Sunday, August 22, 2010

For I have miles to go before I sleep....


If you asked me to pick one of the hardest days of my life, yesterday would be it. 
It began a Saturday like any other – our entire AID ASHA team had gathered together at 6:45 am for our long distance training run. It was to be 17 miles this weekend and we had an exciting and scenic route - the entire Charles river basin to run. The weather was perfect and a generous, well-planned water support system had been ensured to keep us adequately hydrated every three miles of our way.  In addition, the previous week had been a cut-back week where we accrued fewer than usual weekly training miles to give our legs the much needed time to rest and recuperate from our previous runs. It seemed perfect and when 7 o’clock rolled around I began with an enthusiasm dampened only by the drowsiness of being up so early on a weekend morning.
I sensed that something was wrong from the very start. My legs seemed tired and weary, too fatigued to remember the strength and memory they had developed over the previous months. My breathing was ragged and the air I managed to gulp in did little to oxygenate my lungs. I kept going, knowing that the first mile was always the most trying and if I pushed through this one, my body would soon relax into its smooth running rhythm and my breathing and heart rate would slowly stabilize.
Three miles in, I was still gasping for air. I had tried alternating between sprinting and almost jogging to stimulate my legs into finding that perfect pace to settle into, one that would decouple the mechanical action of running from the mental control I was still exerting over my strides. I yearned for that moment when my body would be on autopilot and my mind would be free to peregrinate, to explore and to look around.
 It did not happen.
By mile 7 I lost sight of all my fellow runners. I was now alone, running out in the open having left the cooling canopy of trees far behind.  I was aching to quit, to leave the 17 miles for another day, another run. I willed myself to not think about the time, the pace or the distance and to break it down into simpler goals that I could achieve. I made rules – the decision to quit or continue could only be made at one of the water stops, and whatever I chose at that point would overrule any thoughts I had en route to the next one. If I committed to run, I had to keep going for the next three miles; if I opted to quit I could not guilt myself into getting back into the run.

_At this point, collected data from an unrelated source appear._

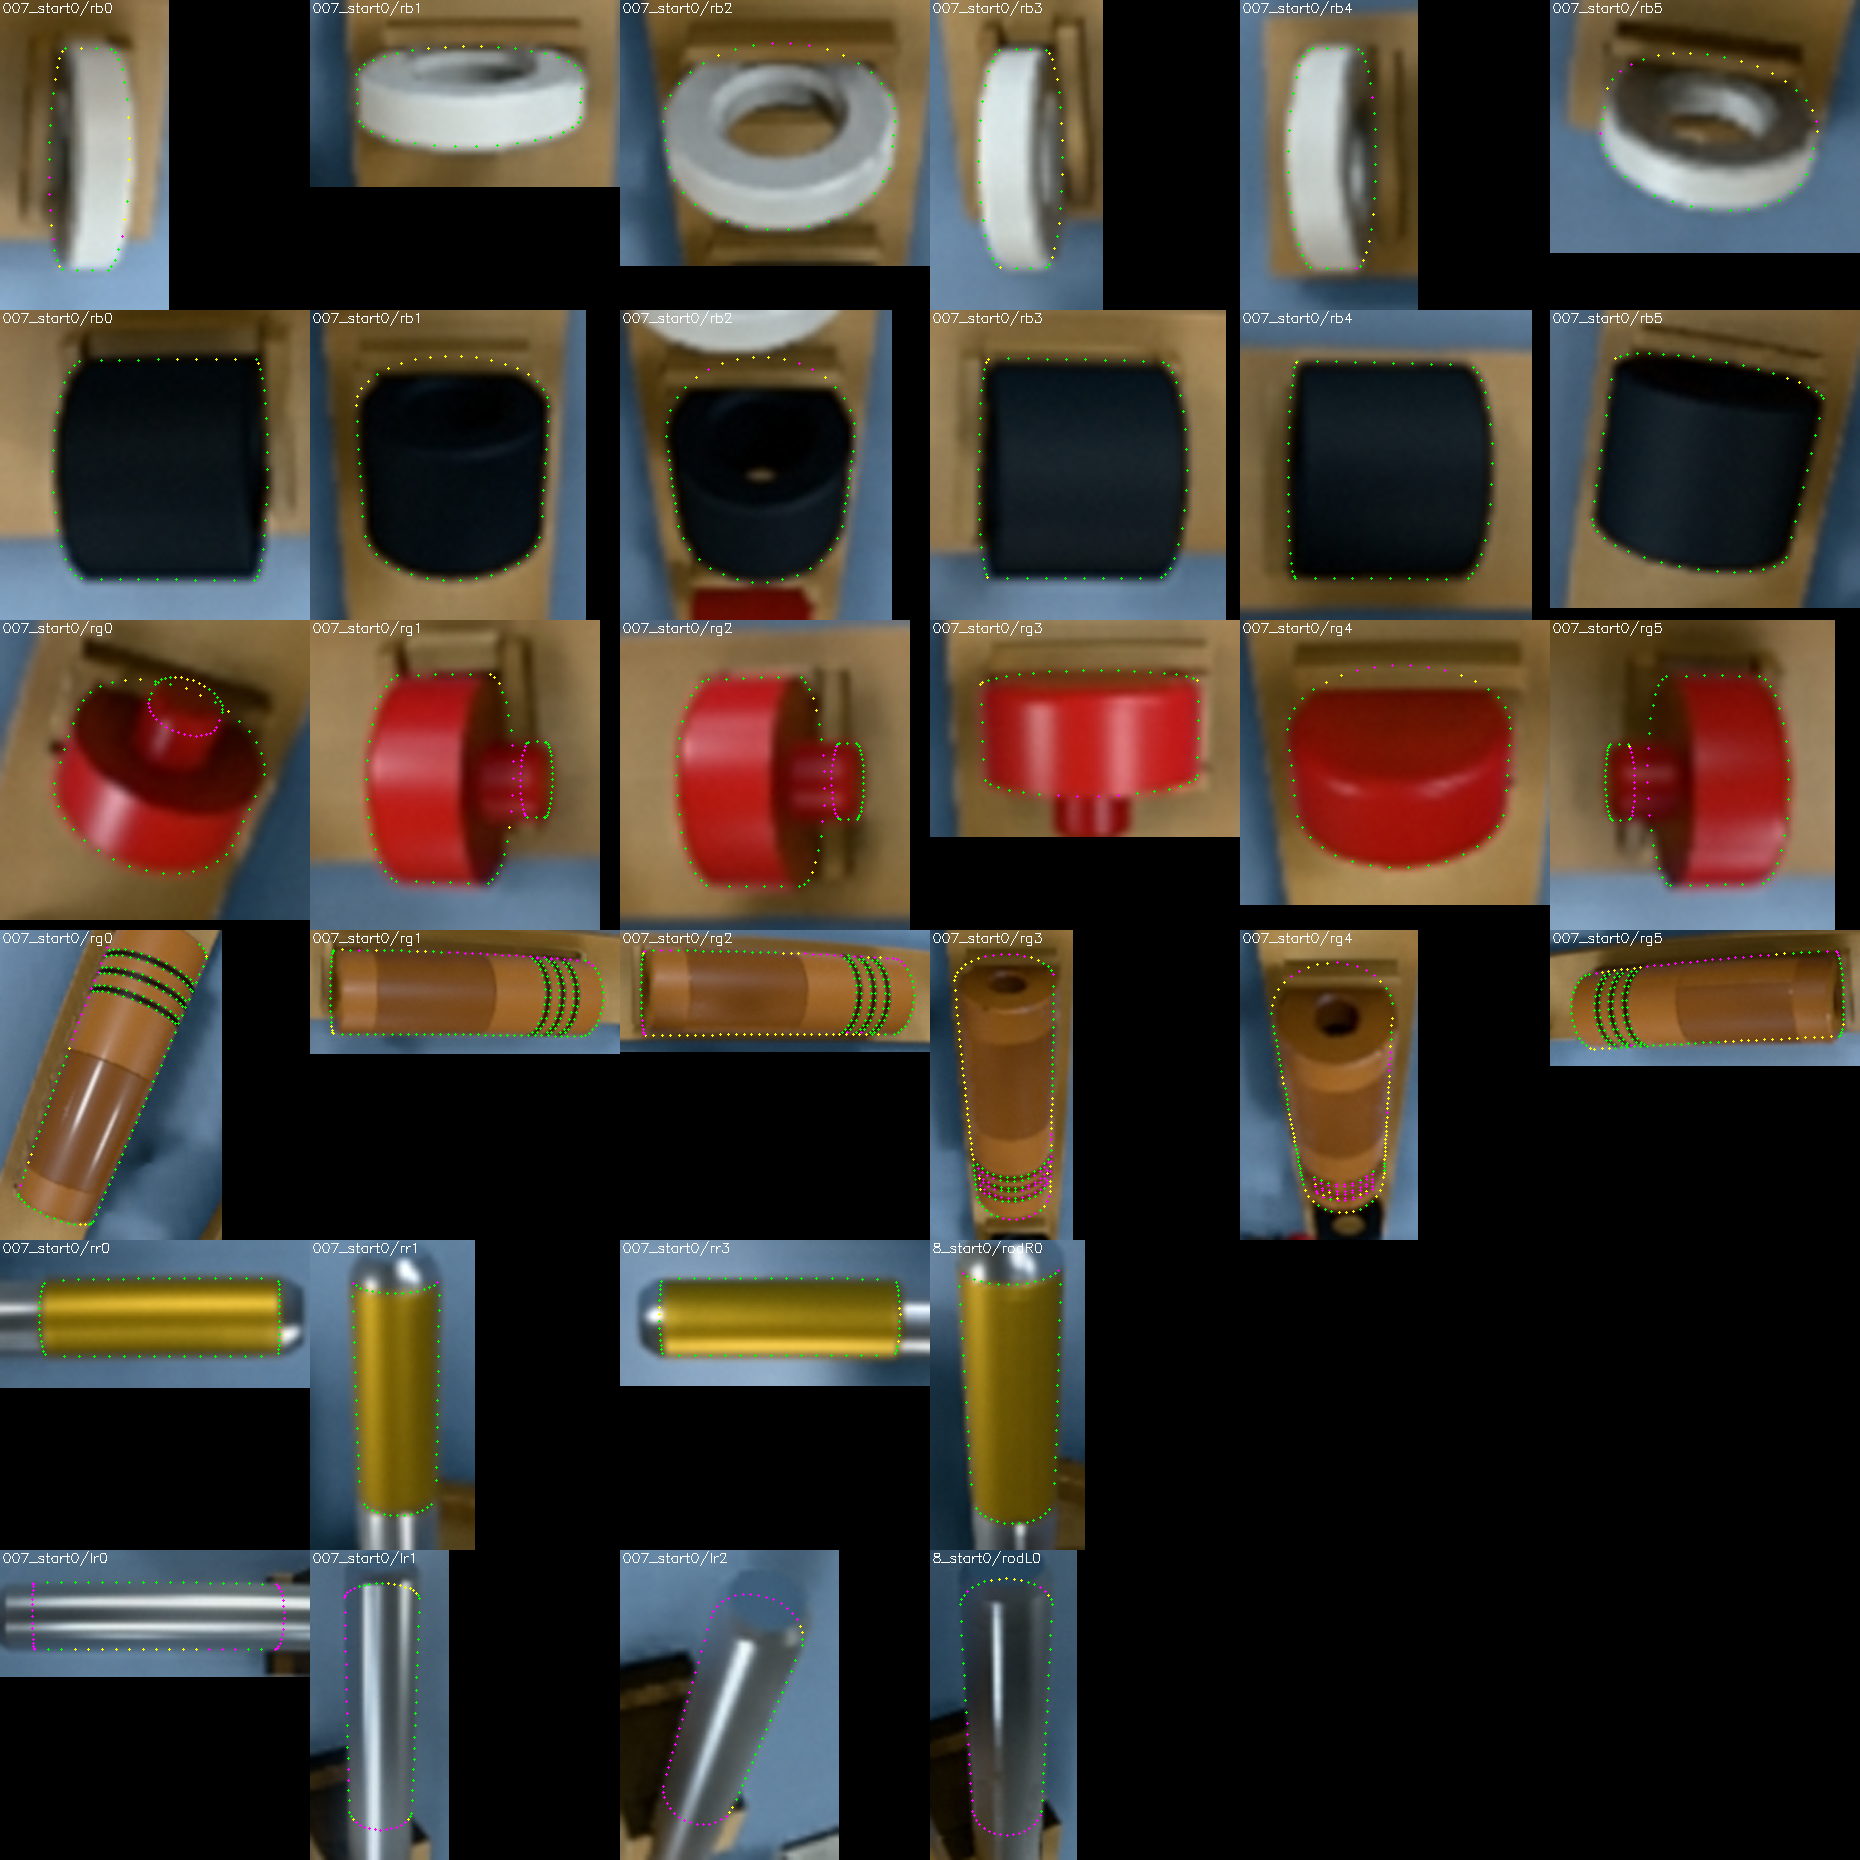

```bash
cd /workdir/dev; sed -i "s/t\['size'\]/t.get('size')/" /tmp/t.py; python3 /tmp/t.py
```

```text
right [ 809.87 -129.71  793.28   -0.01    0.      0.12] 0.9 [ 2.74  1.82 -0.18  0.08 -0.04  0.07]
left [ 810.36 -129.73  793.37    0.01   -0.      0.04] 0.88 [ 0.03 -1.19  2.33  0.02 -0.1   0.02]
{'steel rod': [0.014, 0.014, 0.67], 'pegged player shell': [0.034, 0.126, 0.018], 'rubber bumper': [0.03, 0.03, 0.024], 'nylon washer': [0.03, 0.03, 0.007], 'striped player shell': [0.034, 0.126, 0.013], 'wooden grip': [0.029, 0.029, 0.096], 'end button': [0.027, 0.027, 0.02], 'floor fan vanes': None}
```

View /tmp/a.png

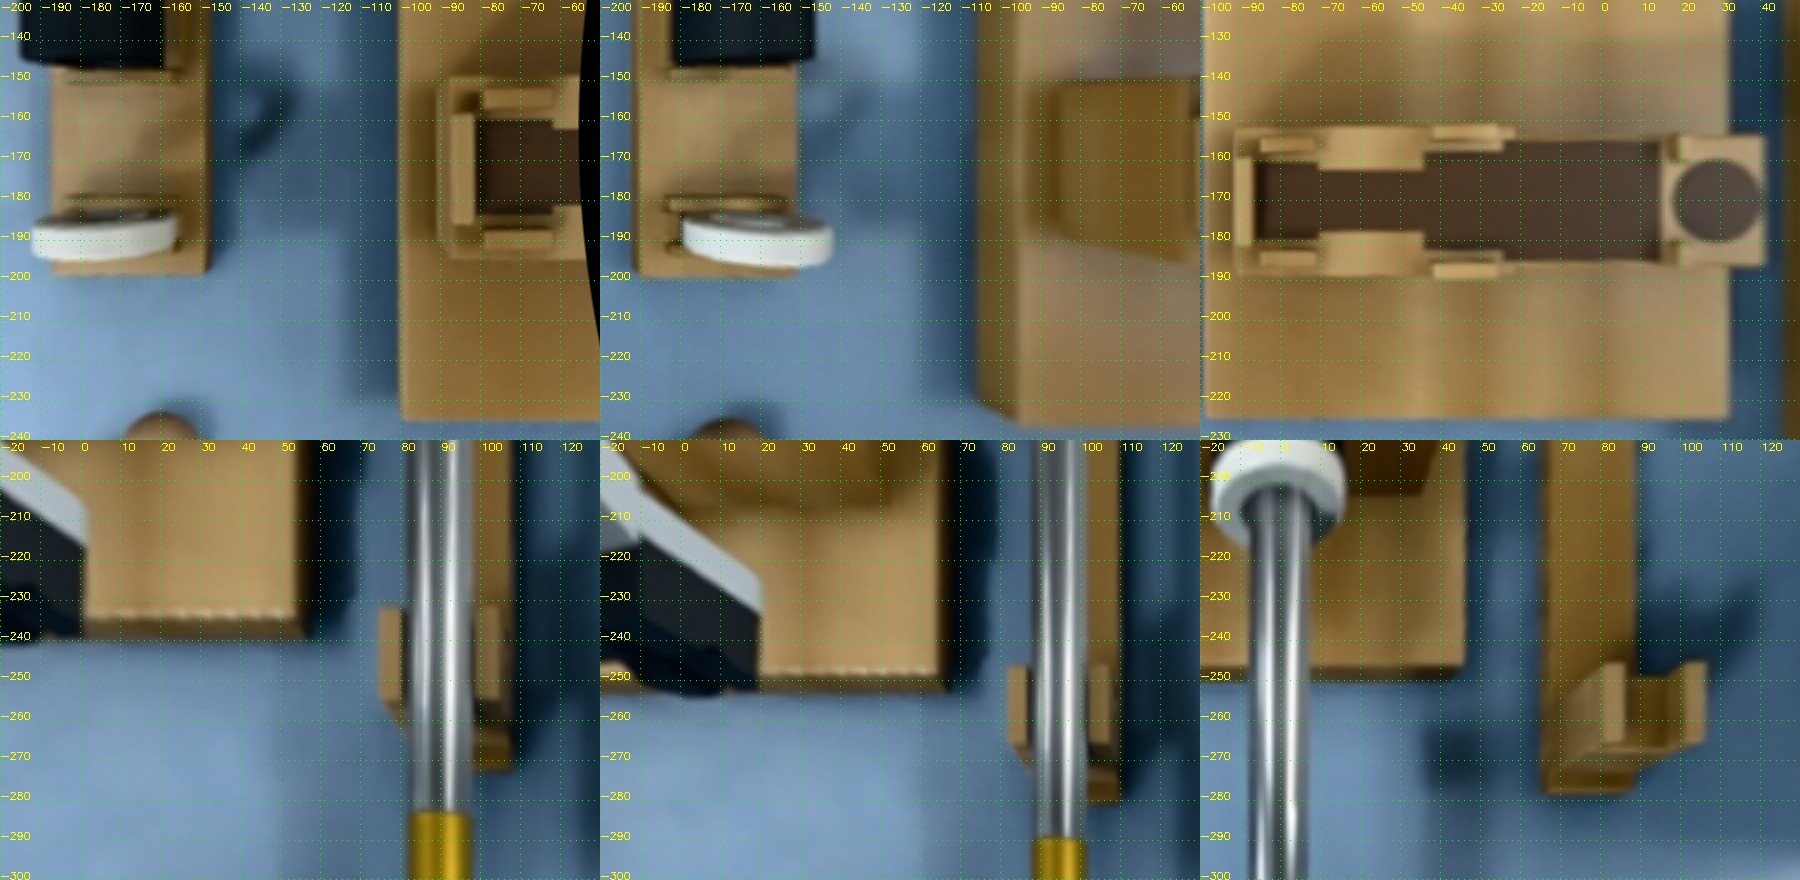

I had to choose judiciously at each break and I soon found myself deferring the decision to surrender until the next water stop.
On the 12th mile, my ITB gave in.  A common syndrome amongst runners, the ITB causes pain and inflammation on the outside of the knee, where the iliotibial band (a muscle on the outside of the thigh) becomes tendinous and creates friction by rubbing against the thigh bone as it runs alongside the knee joint.  My left knee screamed in resistance but I continued to run, walk and limp the rest of the way. My team mates who had made an unscheduled stop had caught up by now and it was their camaraderie that kept my spirits up.
With 3 more miles to go, I was in for a pleasant surprise. S, my moral support on all the long runs had developed severe shin splints at mile 4 and had been forced to abandon the run. He had made his way back to the start line, rented a kayak and rowed his way down the river till he located us running along its banks!  I felt so touched and fortunate to have someone, who despite being in excruciating pain himself, had found a way to support and accompany me across the finish line.  
By noon it was over.  I had run 17.5 miles.
It was 6:30 pm when the tears finally came. They crept up unannounced and flowed unabashedly in warm, salty streams. They cried in exhaustion and trepidation, for how far I had come and how much more I still had to achieve. They wept for not having the tenacity to go on and for knowing that for the first time, I was truly ready to give up. I had done my best and given it my all. “Please”, they pleaded,” no more”.  I cried in memory of Saturdays that were simple, when I could sleep in and read a book or go for a walk. I wept for the knees that now buckled under me each time I stood up and for the stiffness that only permitted me to descend a stairway sideways. I let them flow.  
It was only in the quiet sniffles that followed that I saw the conviction, standing silently but surely behind the defeat. And I knew that no matter how much I cried then, when the first rays of the sun came up the next morning, I would grab my keys, put on my sneakers and go through the agony once again.

4 comments:

  1. There was no defeat okay! To cry is just human.....awesome job!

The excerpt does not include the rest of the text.